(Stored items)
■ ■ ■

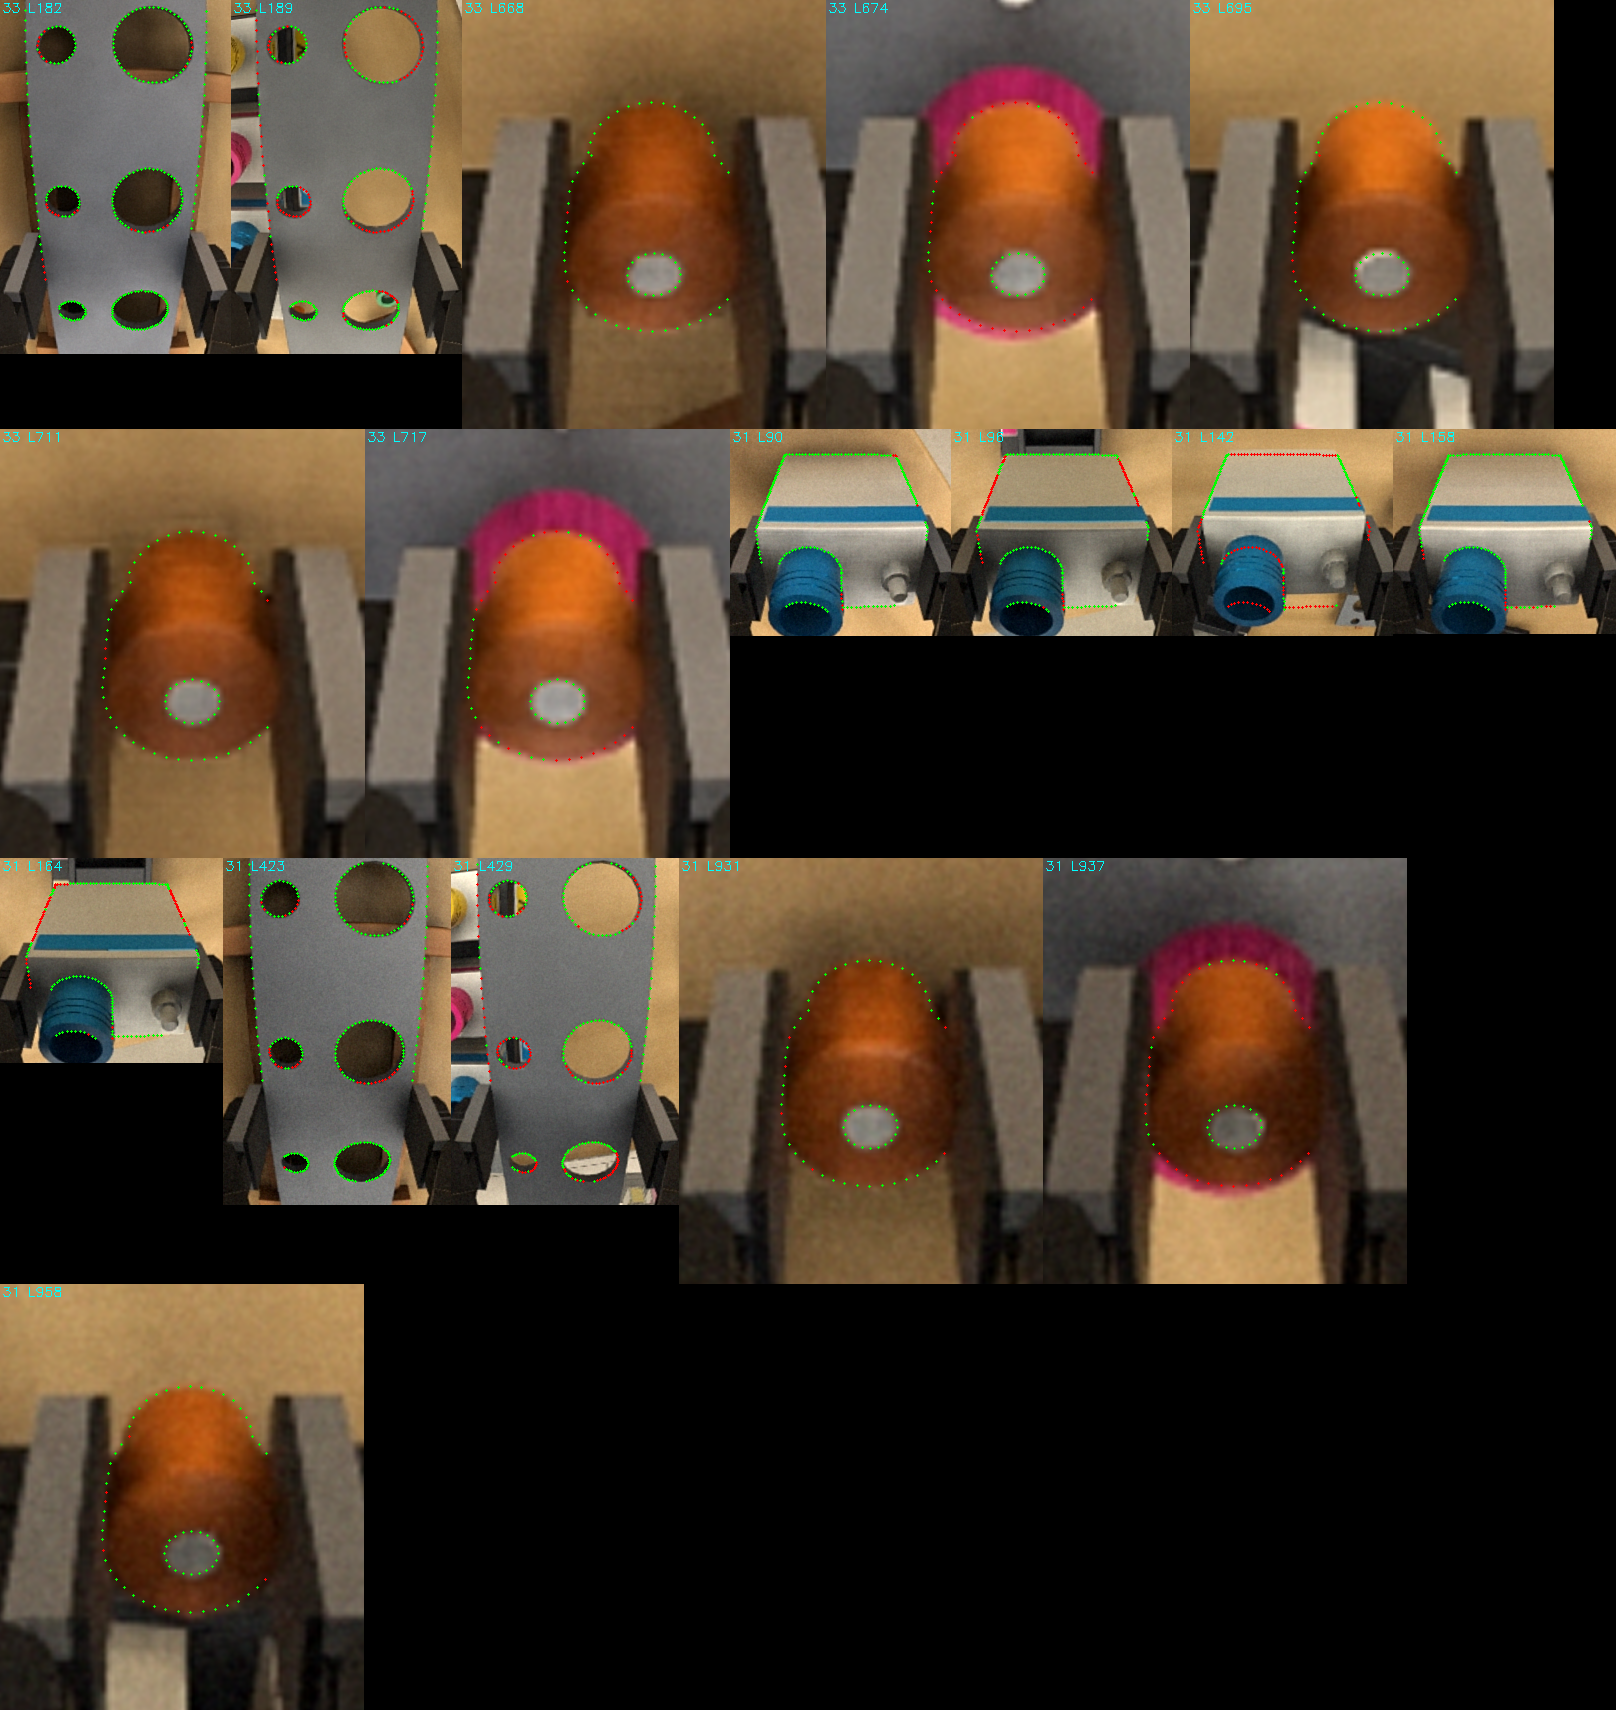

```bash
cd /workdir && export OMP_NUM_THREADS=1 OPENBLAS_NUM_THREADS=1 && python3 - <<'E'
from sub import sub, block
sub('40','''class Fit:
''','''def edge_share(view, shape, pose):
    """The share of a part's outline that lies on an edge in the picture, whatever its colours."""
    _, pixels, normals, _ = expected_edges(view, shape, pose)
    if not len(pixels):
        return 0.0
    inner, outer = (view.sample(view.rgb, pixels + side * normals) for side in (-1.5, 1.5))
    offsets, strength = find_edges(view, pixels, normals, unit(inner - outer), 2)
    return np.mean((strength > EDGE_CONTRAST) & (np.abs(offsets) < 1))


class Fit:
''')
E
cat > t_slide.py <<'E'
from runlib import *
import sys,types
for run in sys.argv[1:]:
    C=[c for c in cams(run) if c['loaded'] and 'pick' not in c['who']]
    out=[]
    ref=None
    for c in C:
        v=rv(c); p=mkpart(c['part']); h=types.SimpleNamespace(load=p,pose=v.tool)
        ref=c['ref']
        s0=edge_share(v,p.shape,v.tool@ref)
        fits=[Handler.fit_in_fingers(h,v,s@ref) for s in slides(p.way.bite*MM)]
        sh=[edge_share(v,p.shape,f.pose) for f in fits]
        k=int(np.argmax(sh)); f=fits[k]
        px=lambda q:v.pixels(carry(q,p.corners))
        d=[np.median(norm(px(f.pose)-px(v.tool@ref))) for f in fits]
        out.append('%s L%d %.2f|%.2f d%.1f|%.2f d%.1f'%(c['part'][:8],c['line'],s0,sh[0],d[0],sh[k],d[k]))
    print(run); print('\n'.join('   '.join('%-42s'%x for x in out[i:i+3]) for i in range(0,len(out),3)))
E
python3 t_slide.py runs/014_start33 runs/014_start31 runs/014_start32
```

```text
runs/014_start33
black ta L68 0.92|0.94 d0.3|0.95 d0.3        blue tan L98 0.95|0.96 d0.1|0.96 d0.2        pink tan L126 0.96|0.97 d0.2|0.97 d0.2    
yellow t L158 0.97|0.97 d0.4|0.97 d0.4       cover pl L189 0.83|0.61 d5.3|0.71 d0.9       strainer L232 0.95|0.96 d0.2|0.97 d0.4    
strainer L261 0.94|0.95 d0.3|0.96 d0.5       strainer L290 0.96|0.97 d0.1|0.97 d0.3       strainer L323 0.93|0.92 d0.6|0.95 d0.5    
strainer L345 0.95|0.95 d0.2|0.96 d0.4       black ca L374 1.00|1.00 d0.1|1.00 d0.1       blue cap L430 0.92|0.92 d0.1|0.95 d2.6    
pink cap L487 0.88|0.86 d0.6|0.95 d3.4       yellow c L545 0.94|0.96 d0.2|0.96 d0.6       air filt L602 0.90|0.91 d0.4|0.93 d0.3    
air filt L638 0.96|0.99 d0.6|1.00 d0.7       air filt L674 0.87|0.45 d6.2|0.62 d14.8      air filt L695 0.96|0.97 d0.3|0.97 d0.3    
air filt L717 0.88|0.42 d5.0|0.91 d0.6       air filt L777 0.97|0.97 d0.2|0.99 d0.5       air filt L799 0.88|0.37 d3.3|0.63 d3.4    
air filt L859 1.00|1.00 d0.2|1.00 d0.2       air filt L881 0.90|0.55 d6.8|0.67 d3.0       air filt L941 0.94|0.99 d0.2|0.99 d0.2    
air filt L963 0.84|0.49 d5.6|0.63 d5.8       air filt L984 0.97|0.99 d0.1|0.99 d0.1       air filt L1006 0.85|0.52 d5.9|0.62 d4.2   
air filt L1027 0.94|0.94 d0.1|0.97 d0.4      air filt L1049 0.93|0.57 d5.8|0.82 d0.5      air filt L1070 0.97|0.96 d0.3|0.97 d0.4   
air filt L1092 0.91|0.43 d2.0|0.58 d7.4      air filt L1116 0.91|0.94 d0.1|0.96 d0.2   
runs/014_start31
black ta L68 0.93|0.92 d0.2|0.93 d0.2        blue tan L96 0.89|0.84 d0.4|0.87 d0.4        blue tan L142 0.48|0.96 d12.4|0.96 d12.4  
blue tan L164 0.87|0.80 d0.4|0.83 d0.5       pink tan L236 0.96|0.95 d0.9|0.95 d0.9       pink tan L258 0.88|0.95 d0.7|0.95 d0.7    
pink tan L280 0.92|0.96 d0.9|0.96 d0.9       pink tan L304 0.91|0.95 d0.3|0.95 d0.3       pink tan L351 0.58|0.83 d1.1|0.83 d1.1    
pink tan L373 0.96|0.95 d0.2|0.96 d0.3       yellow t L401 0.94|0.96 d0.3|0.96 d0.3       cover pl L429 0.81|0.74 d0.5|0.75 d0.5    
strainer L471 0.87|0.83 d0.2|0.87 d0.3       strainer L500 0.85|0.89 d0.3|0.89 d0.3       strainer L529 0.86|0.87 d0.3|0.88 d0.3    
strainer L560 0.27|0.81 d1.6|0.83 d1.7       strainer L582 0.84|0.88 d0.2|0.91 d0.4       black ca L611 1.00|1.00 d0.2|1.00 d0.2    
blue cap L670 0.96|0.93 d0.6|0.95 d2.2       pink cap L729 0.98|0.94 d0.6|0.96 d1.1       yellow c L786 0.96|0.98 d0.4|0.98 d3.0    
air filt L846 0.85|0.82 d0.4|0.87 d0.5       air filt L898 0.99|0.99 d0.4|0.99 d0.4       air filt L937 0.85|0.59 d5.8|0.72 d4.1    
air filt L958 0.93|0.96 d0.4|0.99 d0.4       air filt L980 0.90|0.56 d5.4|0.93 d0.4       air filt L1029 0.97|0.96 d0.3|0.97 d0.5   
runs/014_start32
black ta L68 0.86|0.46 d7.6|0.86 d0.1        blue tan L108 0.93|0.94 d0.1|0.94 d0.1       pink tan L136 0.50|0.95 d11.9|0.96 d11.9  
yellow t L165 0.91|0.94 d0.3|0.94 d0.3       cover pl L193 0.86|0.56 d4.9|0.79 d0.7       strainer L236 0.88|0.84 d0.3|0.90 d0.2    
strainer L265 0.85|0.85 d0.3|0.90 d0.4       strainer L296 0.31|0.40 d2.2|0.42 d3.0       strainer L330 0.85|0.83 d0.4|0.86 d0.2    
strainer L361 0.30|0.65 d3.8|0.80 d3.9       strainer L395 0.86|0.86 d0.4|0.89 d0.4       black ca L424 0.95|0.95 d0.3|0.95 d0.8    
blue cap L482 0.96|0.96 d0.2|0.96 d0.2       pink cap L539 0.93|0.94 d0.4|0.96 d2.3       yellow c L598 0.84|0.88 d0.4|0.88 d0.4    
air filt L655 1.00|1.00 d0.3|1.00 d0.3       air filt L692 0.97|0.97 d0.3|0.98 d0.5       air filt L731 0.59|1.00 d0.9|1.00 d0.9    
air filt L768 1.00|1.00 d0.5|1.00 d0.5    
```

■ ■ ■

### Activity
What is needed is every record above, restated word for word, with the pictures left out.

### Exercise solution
```bash
cd /workdir && export OMP_NUM_THREADS=1 OPENBLAS_NUM_THREADS=1 && python3 - <<'E'
from sub import sub, block
sub('40','''class Fit:
''','''def edge_share(view, shape, pose):
    """The share of a part's outline that lies on an edge in the picture, whatever its colours."""
    _, pixels, normals, _ = expected_edges(view, shape, pose)
    if not len(pixels):
        return 0.0
    inner, outer = (view.sample(view.rgb, pixels + side * normals) for side in (-1.5, 1.5))
    offsets, strength = find_edges(view, pixels, normals, unit(inner - outer), 2)
    return np.mean((strength > EDGE_CONTRAST) & (np.abs(offsets) < 1))


class Fit:
''')
E
cat > t_slide.py <<'E'
from runlib import *
import sys,types
for run in sys.argv[1:]:
    C=[c for c in cams(run) if c['loaded'] and 'pick' not in c['who']]
    out=[]
    ref=None
    for c in C:
        v=rv(c); p=mkpart(c['part']); h=types.SimpleNamespace(load=p,pose=v.tool)
        ref=c['ref']
        s0=edge_share(v,p.shape,v.tool@ref)
        fits=[Handler.fit_in_fingers(h,v,s@ref) for s in slides(p.way.bite*MM)]
        sh=[edge_share(v,p.shape,f.pose) for f in fits]
        k=int(np.argmax(sh)); f=fits[k]
        px=lambda q:v.pixels(carry(q,p.corners))
        d=[np.median(norm(px(f.pose)-px(v.tool@ref))) for f in fits]
        out.append('%s L%d %.2f|%.2f d%.1f|%.2f d%.1f'%(c['part'][:8],c['line'],s0,sh[0],d[0],sh[k],d[k]))
    print(run); print('\n'.join('   '.join('%-42s'%x for x in out[i:i+3]) for i in range(0,len(out),3)))
E
python3 t_slide.py runs/014_start33 runs/014_start31 runs/014_start32
```

```text
runs/014_start33
black ta L68 0.92|0.94 d0.3|0.95 d0.3        blue tan L98 0.95|0.96 d0.1|0.96 d0.2        pink tan L126 0.96|0.97 d0.2|0.97 d0.2    
yellow t L158 0.97|0.97 d0.4|0.97 d0.4       cover pl L189 0.83|0.61 d5.3|0.71 d0.9       strainer L232 0.95|0.96 d0.2|0.97 d0.4    
strainer L261 0.94|0.95 d0.3|0.96 d0.5       strainer L290 0.96|0.97 d0.1|0.97 d0.3       strainer L323 0.93|0.92 d0.6|0.95 d0.5    
strainer L345 0.95|0.95 d0.2|0.96 d0.4       black ca L374 1.00|1.00 d0.1|1.00 d0.1       blue cap L430 0.92|0.92 d0.1|0.95 d2.6    
pink cap L487 0.88|0.86 d0.6|0.95 d3.4       yellow c L545 0.94|0.96 d0.2|0.96 d0.6       air filt L602 0.90|0.91 d0.4|0.93 d0.3    
air filt L638 0.96|0.99 d0.6|1.00 d0.7       air filt L674 0.87|0.45 d6.2|0.62 d14.8      air filt L695 0.96|0.97 d0.3|0.97 d0.3    
air filt L717 0.88|0.42 d5.0|0.91 d0.6       air filt L777 0.97|0.97 d0.2|0.99 d0.5       air filt L799 0.88|0.37 d3.3|0.63 d3.4    
air filt L859 1.00|1.00 d0.2|1.00 d0.2       air filt L881 0.90|0.55 d6.8|0.67 d3.0       air filt L941 0.94|0.99 d0.2|0.99 d0.2    
air filt L963 0.84|0.49 d5.6|0.63 d5.8       air filt L984 0.97|0.99 d0.1|0.99 d0.1       air filt L1006 0.85|0.52 d5.9|0.62 d4.2   
air filt L1027 0.94|0.94 d0.1|0.97 d0.4      air filt L1049 0.93|0.57 d5.8|0.82 d0.5      air filt L1070 0.97|0.96 d0.3|0.97 d0.4   
air filt L1092 0.91|0.43 d2.0|0.58 d7.4      air filt L1116 0.91|0.94 d0.1|0.96 d0.2   
runs/014_start31
black ta L68 0.93|0.92 d0.2|0.93 d0.2        blue tan L96 0.89|0.84 d0.4|0.87 d0.4        blue tan L142 0.48|0.96 d12.4|0.96 d12.4  
blue tan L164 0.87|0.80 d0.4|0.83 d0.5       pink tan L236 0.96|0.95 d0.9|0.95 d0.9       pink tan L258 0.88|0.95 d0.7|0.95 d0.7    
pink tan L280 0.92|0.96 d0.9|0.96 d0.9       pink tan L304 0.91|0.95 d0.3|0.95 d0.3       pink tan L351 0.58|0.83 d1.1|0.83 d1.1    
pink tan L373 0.96|0.95 d0.2|0.96 d0.3       yellow t L401 0.94|0.96 d0.3|0.96 d0.3       cover pl L429 0.81|0.74 d0.5|0.75 d0.5    
strainer L471 0.87|0.83 d0.2|0.87 d0.3       strainer L500 0.85|0.89 d0.3|0.89 d0.3       strainer L529 0.86|0.87 d0.3|0.88 d0.3    
strainer L560 0.27|0.81 d1.6|0.83 d1.7       strainer L582 0.84|0.88 d0.2|0.91 d0.4       black ca L611 1.00|1.00 d0.2|1.00 d0.2    
blue cap L670 0.96|0.93 d0.6|0.95 d2.2       pink cap L729 0.98|0.94 d0.6|0.96 d1.1       yellow c L786 0.96|0.98 d0.4|0.98 d3.0    
air filt L846 0.85|0.82 d0.4|0.87 d0.5       air filt L898 0.99|0.99 d0.4|0.99 d0.4       air filt L937 0.85|0.59 d5.8|0.72 d4.1    
air filt L958 0.93|0.96 d0.4|0.99 d0.4       air filt L980 0.90|0.56 d5.4|0.93 d0.4       air filt L1029 0.97|0.96 d0.3|0.97 d0.5   
runs/014_start32
black ta L68 0.86|0.46 d7.6|0.86 d0.1        blue tan L108 0.93|0.94 d0.1|0.94 d0.1       pink tan L136 0.50|0.95 d11.9|0.96 d11.9  
yellow t L165 0.91|0.94 d0.3|0.94 d0.3       cover pl L193 0.86|0.56 d4.9|0.79 d0.7       strainer L236 0.88|0.84 d0.3|0.90 d0.2    
strainer L265 0.85|0.85 d0.3|0.90 d0.4       strainer L296 0.31|0.40 d2.2|0.42 d3.0       strainer L330 0.85|0.83 d0.4|0.86 d0.2    
strainer L361 0.30|0.65 d3.8|0.80 d3.9       strainer L395 0.86|0.86 d0.4|0.89 d0.4       black ca L424 0.95|0.95 d0.3|0.95 d0.8    
blue cap L482 0.96|0.96 d0.2|0.96 d0.2       pink cap L539 0.93|0.94 d0.4|0.96 d2.3       yellow c L598 0.84|0.88 d0.4|0.88 d0.4    
air filt L655 1.00|1.00 d0.3|1.00 d0.3       air filt L692 0.97|0.97 d0.3|0.98 d0.5       air filt L731 0.59|1.00 d0.9|1.00 d0.9    
air filt L768 1.00|1.00 d0.5|1.00 d0.5    
```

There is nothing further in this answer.